By the time I had reached him and grabbed his arm roughly, my fury had turned to ice.

‘I saw you,’ I said, practically spitting the words into his confused and shocked face. ‘I know what you’re doing. Don’t do it, Ham. Not this time.’

‘Darling one,’ he tried to say, turning on his autopilot charm offensive. ‘Whatever are you talking about, my little one?’

‘Don’t little one me. I know what you’re up to. You just fucked that skinny blonde, don’t try and deny it.’

He gaped at me. He tried to smile again, but I think he realized he was trapped.

‘I’ve been around you and your womanizing my whole life,’ I hissed at him. ‘Jesus, you’ve even used me to cover up for you in the past, which is how I know this is one of your preferred schtupping venues, so don’t bother saying anything. Just listen to me…’

I tapped my finger against his chest hard, as I made my points. I wanted to hurt him.
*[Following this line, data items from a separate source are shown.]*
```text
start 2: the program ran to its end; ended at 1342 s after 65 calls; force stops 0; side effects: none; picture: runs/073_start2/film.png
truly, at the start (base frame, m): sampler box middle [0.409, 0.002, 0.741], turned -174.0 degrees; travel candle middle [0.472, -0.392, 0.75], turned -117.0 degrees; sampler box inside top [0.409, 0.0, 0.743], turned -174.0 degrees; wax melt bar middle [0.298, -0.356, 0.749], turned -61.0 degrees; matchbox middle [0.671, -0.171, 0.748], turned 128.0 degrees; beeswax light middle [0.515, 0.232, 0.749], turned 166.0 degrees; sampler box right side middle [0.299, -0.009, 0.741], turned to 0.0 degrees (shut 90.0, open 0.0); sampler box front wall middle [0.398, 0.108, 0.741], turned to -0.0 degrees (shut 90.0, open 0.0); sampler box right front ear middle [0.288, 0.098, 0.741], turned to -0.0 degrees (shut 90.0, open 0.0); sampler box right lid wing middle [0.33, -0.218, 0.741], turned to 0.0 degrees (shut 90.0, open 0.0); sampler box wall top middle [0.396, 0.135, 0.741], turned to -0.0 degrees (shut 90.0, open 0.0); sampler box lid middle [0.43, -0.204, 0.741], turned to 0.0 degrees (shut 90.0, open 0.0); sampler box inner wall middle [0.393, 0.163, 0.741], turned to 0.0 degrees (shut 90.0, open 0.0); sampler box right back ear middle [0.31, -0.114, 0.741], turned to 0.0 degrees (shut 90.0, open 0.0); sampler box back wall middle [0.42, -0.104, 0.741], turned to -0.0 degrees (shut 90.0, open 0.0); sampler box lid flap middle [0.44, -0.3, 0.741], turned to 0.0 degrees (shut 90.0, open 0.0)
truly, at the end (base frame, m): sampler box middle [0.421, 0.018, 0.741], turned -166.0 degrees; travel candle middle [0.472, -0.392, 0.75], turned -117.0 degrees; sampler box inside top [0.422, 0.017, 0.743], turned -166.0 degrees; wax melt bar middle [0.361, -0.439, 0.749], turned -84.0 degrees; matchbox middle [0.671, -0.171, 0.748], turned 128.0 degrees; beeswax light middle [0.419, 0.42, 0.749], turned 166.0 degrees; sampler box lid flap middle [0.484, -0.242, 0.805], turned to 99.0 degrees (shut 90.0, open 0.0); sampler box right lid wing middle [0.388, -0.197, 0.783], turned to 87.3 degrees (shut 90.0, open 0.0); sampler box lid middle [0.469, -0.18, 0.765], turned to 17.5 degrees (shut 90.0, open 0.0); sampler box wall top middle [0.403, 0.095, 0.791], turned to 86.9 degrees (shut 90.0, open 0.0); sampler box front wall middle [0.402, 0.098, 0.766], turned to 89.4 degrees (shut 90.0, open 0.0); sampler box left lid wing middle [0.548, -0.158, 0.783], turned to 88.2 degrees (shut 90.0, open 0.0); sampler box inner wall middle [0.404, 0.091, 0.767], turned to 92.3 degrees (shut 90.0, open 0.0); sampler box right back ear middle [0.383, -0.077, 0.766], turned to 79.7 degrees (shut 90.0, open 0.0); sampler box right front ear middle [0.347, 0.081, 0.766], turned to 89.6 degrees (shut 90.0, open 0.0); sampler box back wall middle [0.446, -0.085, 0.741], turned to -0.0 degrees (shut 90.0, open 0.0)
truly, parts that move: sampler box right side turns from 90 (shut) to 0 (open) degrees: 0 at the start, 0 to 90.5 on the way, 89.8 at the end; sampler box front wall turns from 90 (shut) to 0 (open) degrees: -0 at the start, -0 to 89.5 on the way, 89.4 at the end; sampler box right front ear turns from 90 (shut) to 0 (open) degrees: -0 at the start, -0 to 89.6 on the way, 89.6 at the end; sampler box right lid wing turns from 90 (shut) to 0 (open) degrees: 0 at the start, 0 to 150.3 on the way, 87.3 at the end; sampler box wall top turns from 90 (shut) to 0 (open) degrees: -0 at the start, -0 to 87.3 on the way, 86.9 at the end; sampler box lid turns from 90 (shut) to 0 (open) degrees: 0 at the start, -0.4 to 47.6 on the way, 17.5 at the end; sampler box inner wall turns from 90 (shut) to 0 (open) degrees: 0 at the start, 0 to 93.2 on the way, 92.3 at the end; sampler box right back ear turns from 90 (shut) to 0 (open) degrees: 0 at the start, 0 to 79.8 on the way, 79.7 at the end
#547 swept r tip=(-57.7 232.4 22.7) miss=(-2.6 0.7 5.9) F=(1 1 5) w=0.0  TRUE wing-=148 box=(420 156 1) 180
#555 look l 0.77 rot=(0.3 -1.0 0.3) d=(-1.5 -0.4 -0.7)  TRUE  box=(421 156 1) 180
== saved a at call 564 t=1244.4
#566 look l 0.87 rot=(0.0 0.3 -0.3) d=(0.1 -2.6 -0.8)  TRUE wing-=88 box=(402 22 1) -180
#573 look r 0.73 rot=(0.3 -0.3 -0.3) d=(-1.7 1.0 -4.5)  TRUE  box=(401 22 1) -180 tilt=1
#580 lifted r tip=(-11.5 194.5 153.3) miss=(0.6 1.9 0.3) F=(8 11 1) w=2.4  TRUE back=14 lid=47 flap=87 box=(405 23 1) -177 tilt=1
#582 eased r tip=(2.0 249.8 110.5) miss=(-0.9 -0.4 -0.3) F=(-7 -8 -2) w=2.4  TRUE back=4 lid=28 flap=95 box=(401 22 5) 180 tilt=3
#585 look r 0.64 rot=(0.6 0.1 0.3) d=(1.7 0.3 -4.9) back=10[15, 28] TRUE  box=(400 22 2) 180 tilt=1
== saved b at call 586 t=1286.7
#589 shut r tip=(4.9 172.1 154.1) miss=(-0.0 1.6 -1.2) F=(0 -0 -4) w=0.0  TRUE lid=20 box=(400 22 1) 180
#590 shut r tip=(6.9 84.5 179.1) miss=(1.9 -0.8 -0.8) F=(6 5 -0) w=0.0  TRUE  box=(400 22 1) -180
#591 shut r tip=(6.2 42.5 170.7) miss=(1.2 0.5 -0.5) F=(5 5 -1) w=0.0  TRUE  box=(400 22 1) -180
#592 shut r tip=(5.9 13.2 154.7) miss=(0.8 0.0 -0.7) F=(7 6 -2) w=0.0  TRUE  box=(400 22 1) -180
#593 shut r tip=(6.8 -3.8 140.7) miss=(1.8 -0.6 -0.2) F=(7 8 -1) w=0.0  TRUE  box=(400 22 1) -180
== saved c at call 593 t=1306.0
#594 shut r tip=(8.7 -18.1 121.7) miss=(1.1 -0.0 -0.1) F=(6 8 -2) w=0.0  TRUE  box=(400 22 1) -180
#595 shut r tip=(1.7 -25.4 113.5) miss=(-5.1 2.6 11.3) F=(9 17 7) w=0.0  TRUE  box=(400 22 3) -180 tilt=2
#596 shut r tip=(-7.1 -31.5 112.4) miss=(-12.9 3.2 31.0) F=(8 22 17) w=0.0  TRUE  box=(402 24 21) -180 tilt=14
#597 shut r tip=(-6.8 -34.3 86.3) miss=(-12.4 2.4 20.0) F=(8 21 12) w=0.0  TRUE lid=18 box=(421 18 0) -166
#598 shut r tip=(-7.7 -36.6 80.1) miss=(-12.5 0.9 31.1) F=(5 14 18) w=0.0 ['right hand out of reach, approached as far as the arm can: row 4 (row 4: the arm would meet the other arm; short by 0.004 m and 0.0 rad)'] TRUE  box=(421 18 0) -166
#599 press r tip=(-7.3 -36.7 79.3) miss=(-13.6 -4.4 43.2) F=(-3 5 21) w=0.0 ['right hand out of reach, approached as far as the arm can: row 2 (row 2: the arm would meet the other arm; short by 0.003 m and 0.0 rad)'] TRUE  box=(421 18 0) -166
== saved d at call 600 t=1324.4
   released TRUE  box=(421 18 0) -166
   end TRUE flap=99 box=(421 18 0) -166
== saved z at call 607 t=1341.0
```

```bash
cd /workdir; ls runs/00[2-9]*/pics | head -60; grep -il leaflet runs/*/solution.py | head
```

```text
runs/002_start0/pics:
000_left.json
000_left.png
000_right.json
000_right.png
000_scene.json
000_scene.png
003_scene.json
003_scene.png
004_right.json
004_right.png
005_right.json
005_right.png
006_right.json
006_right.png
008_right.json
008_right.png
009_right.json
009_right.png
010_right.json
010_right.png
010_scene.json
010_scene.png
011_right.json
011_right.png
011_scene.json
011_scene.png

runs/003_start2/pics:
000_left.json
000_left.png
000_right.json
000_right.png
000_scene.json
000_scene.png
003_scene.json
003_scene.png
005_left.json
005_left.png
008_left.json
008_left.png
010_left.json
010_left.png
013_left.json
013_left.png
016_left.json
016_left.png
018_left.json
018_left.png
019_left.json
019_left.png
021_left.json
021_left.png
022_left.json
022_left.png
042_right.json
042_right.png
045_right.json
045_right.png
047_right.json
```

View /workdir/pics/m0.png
‘Chloe is pregnant,’ I said. ‘I know you are phobic about fat chicks, but do not do this to her. I’ll take her side if you do. She’s the best woman you’ve ever had – and I include my mother in that, even though I didn’t know her. So for once in your life, Dad, keep it zipped. And I don’t mean your mouth.’

He just stared at me, frozen. He had tears in his eyes and I was glad.

‘I’ll be watching you,’ I said viciously, and I turned my back on him and walked away, fast.

He called after me, but I ignored him and when I saw a cab at Seven Dials, I jumped into it.

‘Hello, darling,’ said the cabbie. ‘Where can I take you?’

I had no idea. Suddenly Zara and Top Shop had lost all their allure and I knew I wasn’t going anywhere near that tea at The Berkeley. I wasn’t up to making interested remarks about a bespoke mascara service. I wasn’t ready to go back to the office either and my house was way too close to Ham’s territory.

I gave him the address of Margot’s nursing home.